Yvonne soutient que l'idée de "tourner la page" peut être un mirage, car ces victimes, dont la plupart ont été témoins d'attaques violentes et d'effusions de sang, sont souvent bloquées dans le passé alors qu'elles sont aux prises avec les réalités du présent.
"Beaucoup de survivants de ces atrocités luttent contre la dépression, le syndrome de stress post-traumatique et les pensées vengeresses, tandis que d'autres trouvent du réconfort dans leur existence et dans la religion. J'ai lancé ce projet pour attirer l'attention de la société sur l'état d'esprit de certains de ces survivants", explique Yvonne.

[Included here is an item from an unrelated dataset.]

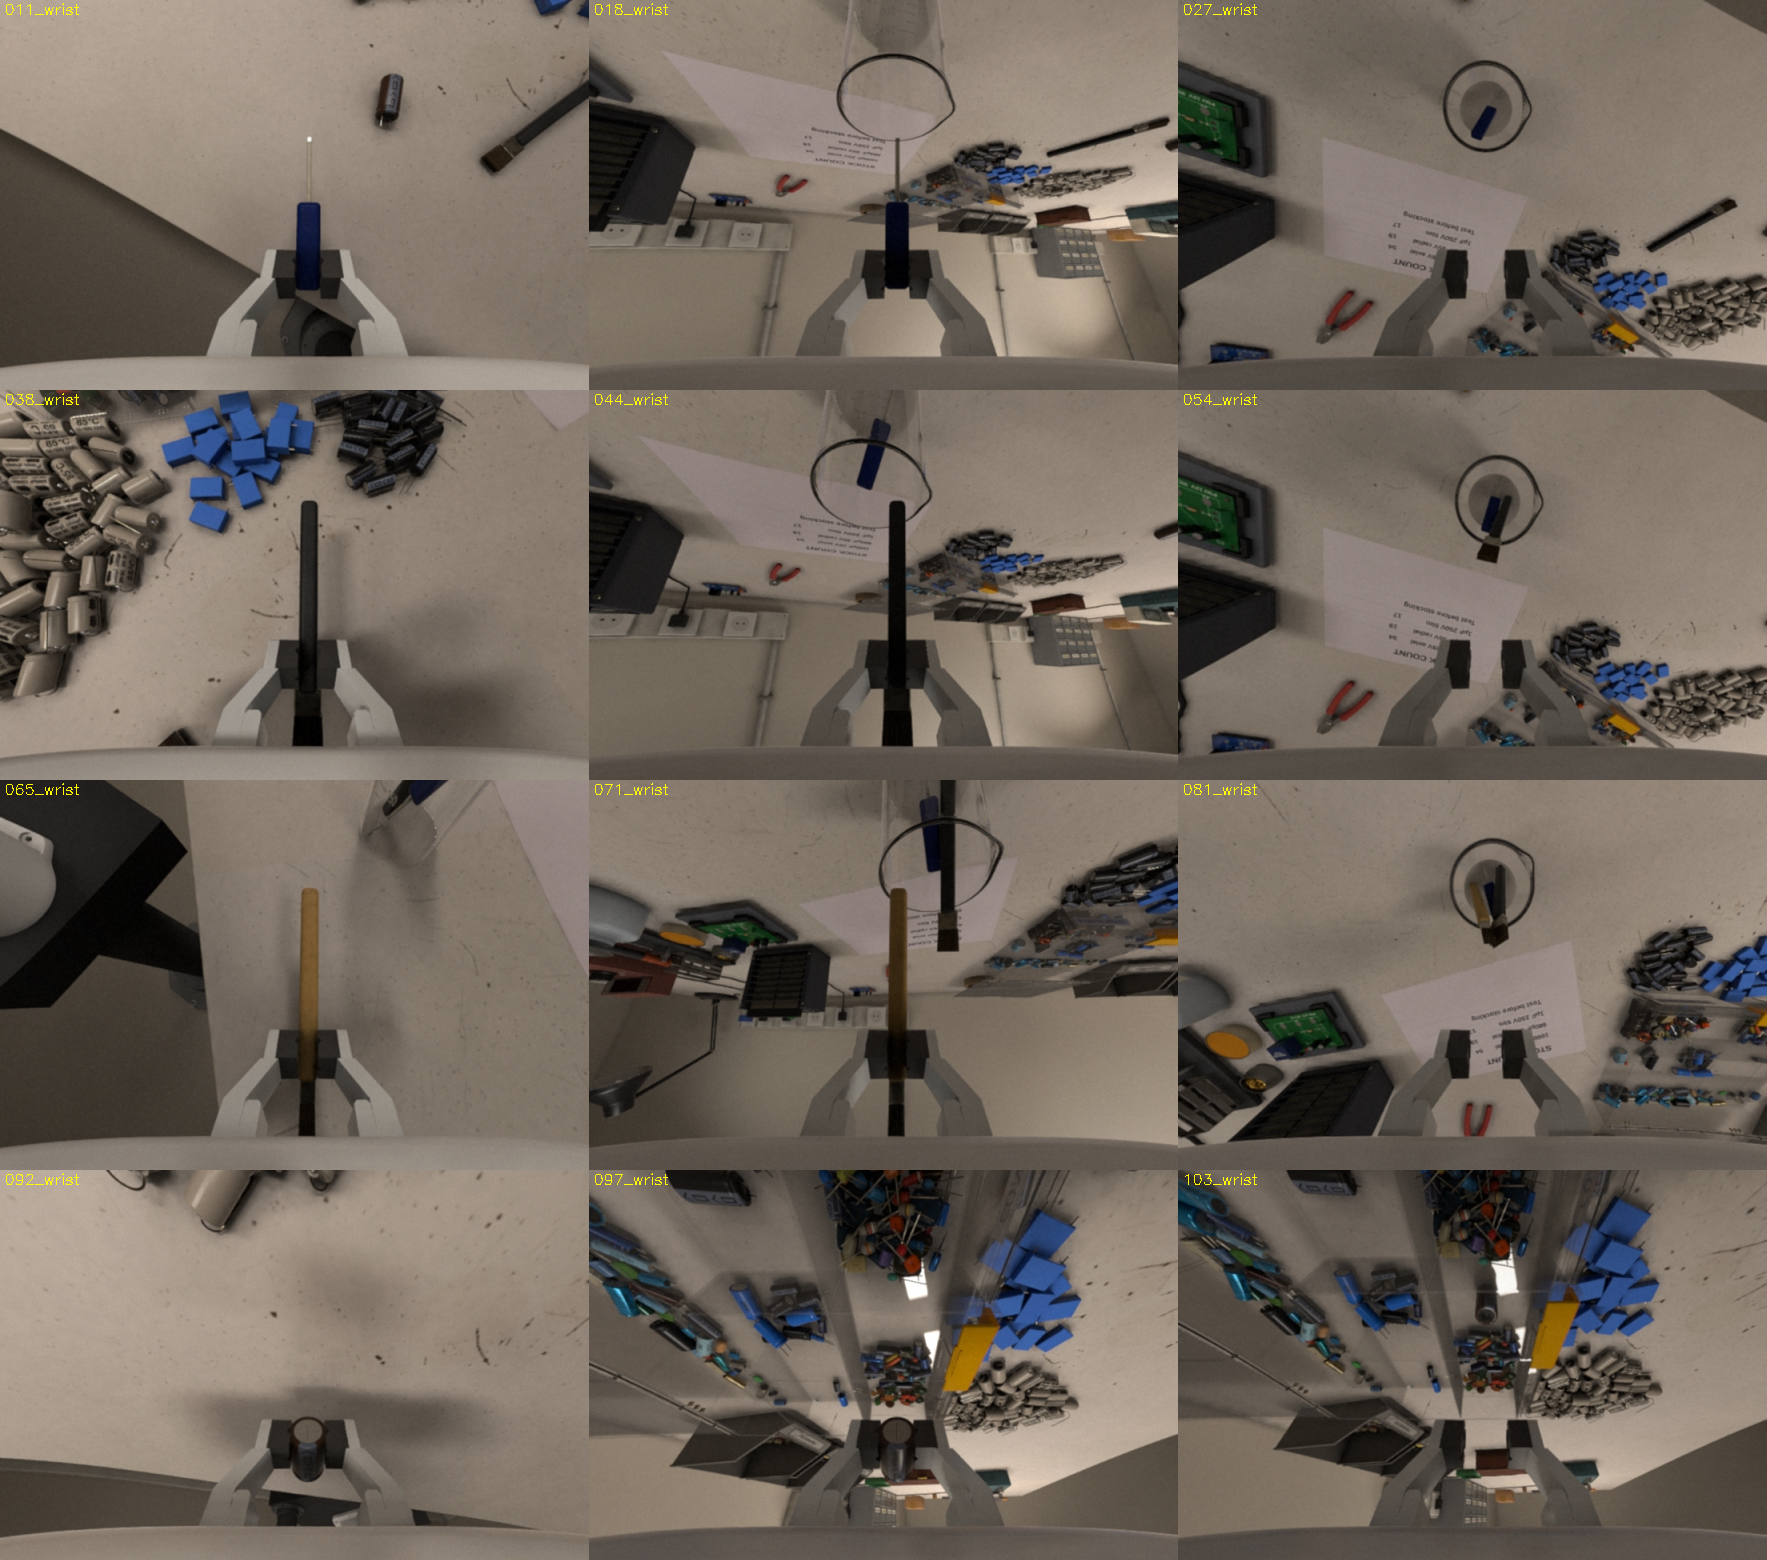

Aller dans des endroits différents
Yvonne est restée fidèle à son engagement en organisant de nombreuses expositions de photos dans des musées en Afrique et à l'extérieur du continent.
Elle a pris plus de 40 photographies, dont certaines font partie de collections permanentes exposées dans des musées de renommée internationale tels que le Fitchburg Art Museum dans le Massachusetts, aux États-Unis.
"J'avais besoin que les gens, surtout en dehors de l'Afrique, comprennent que ces victimes dont ils entendent parler dans les journaux ne sont pas de simples statistiques. Ce sont des êtres humains, avec de vrais sentiments, des rêves et des aspirations qui leur ont été soudainement et souvent violemment enlevés", explique la jeune photographe.
Une nouvelle exposition est prévue au musée national de l'État de Cross River, dans le sud du Nigeria.
"Cette fois-ci, je me bats pour les droits des enfants, des femmes défavorisées et d'autres personnes vulnérables de l'État de Cross River qui ont fait l'objet d'allégations de superstition et de sorcellerie. Cela a eu un impact profond sur leur santé mentale", explique Yvonne.
En tant qu'artiste, elle n'aspire qu'à ce que ses photographies reflètent fidèlement la douleur et la stigmatisation endurées par ces personnes. "J'espère que mon travail suscitera une conversation mondiale, car ces victimes méritent tellement mieux de la part de chacun d'entre nous", déclare-t-elle.